Post by Mike Van Veghten » 19 Aug 2020, 01:10

Tom Osborne wrote:
07 Feb 2020, 12:18
Mike, sorry for spelling error. I disagree on LSA. It does not matter on cylinder size. The fact is the hotter the lope in idle, the dirtier the motor will run. A dirty running motor loads up and you know why engines need a good clean out with a high RPM cycle. It's not to impress the girls. Dirty running motors mess up air flow. Race fuels help somewhat. Camshaft design can remove some of the overlap. Tom O.
Wow, this has been around a while..!

Tom (if you're still around), you have the right to disagree, but I've seen the differences...first hand, as tested on the drag strip. Same car, same day, with a VERY well tested and repeatable car combination.
The story is on this web site somewhere. And I had a hand in the changes to the engine in question.
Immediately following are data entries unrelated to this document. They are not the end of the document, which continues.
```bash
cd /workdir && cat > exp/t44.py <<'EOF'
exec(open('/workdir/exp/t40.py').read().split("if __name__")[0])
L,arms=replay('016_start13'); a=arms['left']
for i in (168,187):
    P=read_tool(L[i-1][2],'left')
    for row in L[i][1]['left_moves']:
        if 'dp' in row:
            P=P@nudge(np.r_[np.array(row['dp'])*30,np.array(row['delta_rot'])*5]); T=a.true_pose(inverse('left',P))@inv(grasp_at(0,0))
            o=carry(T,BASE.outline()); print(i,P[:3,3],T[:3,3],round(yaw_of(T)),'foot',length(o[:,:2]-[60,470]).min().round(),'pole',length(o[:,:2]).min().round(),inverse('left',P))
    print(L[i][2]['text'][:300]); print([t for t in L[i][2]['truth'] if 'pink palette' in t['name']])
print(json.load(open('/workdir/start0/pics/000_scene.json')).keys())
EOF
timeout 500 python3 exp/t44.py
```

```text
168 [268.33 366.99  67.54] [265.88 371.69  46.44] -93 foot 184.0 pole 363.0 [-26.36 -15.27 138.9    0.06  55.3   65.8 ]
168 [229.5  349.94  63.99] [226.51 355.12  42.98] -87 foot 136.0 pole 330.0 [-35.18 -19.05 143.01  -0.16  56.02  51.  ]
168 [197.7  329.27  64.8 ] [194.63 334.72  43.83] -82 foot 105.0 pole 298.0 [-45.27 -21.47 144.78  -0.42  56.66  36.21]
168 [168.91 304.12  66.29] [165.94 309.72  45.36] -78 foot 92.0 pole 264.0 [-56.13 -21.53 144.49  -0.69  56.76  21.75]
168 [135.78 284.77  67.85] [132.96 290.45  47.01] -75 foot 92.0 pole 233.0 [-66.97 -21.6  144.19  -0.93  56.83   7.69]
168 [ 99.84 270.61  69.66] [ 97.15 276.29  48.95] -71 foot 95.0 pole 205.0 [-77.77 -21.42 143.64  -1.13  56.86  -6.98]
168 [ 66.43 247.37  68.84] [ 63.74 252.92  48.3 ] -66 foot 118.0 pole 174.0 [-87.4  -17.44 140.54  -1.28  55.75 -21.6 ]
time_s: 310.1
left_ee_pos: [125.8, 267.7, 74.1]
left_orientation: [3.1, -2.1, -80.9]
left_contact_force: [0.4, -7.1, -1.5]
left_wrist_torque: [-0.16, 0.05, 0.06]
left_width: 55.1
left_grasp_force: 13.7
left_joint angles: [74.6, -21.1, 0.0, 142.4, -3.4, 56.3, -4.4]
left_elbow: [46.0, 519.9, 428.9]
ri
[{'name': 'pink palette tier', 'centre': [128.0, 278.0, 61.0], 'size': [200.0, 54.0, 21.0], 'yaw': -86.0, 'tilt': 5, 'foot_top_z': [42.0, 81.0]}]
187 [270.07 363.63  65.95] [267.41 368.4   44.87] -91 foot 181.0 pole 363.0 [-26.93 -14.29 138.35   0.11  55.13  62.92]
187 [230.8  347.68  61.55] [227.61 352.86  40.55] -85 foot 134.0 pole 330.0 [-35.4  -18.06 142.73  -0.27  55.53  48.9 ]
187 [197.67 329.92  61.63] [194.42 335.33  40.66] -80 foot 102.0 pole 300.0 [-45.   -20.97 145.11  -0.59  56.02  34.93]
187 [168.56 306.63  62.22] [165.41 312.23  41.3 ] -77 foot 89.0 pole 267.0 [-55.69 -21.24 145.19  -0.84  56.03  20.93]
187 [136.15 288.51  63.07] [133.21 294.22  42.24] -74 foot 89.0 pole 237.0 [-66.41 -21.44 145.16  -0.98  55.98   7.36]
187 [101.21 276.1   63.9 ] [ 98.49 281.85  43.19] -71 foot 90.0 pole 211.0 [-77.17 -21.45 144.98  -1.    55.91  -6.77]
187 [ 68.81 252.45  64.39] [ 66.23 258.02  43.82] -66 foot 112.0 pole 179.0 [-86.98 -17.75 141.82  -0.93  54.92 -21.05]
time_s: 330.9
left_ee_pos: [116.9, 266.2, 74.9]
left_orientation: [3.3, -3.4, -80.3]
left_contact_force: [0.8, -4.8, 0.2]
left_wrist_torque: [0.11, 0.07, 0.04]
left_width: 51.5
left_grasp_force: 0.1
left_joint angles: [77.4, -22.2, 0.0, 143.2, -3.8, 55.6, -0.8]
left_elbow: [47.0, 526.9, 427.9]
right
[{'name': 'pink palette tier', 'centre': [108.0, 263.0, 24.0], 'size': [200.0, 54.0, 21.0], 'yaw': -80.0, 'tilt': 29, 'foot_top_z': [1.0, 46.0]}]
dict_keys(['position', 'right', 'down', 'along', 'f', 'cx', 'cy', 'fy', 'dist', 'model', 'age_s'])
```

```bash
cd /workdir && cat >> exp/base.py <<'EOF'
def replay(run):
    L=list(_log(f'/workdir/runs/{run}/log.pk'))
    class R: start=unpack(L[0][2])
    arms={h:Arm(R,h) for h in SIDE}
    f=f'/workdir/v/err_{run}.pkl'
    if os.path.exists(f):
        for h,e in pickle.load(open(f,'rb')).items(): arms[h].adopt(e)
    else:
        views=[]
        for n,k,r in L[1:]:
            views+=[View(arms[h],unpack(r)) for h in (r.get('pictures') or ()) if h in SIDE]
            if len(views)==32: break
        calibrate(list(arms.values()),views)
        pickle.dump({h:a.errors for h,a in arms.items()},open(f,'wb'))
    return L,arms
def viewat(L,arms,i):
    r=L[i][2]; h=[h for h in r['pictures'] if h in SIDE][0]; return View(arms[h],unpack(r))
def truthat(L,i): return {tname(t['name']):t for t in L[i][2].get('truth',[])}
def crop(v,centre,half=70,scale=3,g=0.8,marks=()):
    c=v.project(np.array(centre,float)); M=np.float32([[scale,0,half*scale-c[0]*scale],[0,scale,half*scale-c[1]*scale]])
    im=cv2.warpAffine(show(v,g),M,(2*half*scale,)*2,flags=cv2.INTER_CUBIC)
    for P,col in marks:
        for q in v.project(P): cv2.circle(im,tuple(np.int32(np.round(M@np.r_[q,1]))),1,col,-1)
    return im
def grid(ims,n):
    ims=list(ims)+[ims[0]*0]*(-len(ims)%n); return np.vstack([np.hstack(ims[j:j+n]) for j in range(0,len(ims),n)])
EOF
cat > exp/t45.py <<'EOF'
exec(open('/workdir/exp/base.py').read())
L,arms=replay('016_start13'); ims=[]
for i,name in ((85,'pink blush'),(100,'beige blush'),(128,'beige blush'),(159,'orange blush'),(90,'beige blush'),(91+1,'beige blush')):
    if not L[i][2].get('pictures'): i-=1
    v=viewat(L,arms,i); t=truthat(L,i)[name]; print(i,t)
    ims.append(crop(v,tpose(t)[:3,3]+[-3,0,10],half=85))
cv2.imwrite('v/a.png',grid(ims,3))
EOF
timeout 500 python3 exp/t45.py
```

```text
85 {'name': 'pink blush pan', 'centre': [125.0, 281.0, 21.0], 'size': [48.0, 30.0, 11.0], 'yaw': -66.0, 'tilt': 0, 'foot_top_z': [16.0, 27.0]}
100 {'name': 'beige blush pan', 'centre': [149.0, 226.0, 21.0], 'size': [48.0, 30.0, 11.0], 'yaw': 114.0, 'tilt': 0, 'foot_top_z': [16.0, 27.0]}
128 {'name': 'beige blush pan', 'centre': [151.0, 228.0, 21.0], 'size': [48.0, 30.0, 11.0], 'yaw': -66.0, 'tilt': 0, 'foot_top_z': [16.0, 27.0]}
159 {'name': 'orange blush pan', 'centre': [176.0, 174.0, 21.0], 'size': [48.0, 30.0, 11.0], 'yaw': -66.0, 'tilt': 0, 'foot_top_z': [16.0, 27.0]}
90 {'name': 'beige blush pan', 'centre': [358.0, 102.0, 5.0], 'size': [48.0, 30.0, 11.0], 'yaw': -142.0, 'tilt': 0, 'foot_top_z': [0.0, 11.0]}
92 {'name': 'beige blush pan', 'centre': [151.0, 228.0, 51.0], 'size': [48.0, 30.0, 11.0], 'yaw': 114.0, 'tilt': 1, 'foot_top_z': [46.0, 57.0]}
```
While you are correct...at..."low rpm". BUT, things begin to change drastically as the rpm increases.
Same car, same summer day, cam change only. The two cams in test were EXACTLY...EXACTLY...the same except for the intake - exhaust overlap. And just by a coupla degrees were they different. 106 to a 103 or 104 as I recall.
The power was so different...that we had to borrow and install a larger tire for the back to hold the additional power..! Remember...NO...other change. No carburetor change, no ignition timing change, no scoop change, and probably no more than one or two degrees change in ambient temperature.
Again, this was done on a well sorted, highly repeatable, NHRA legal C/ED (311" Chevy).

Now for the odd thing, I don't recall the exact numbers any longer...But the car ran a "little" (better 60' than the other cam) quicker, even though it got to the redline (8500) faster and ran out of valve spring before the end of the track, the mile an hour actually dropped by two or three. As noted, we figured that was because of the valve springs were "well" used..!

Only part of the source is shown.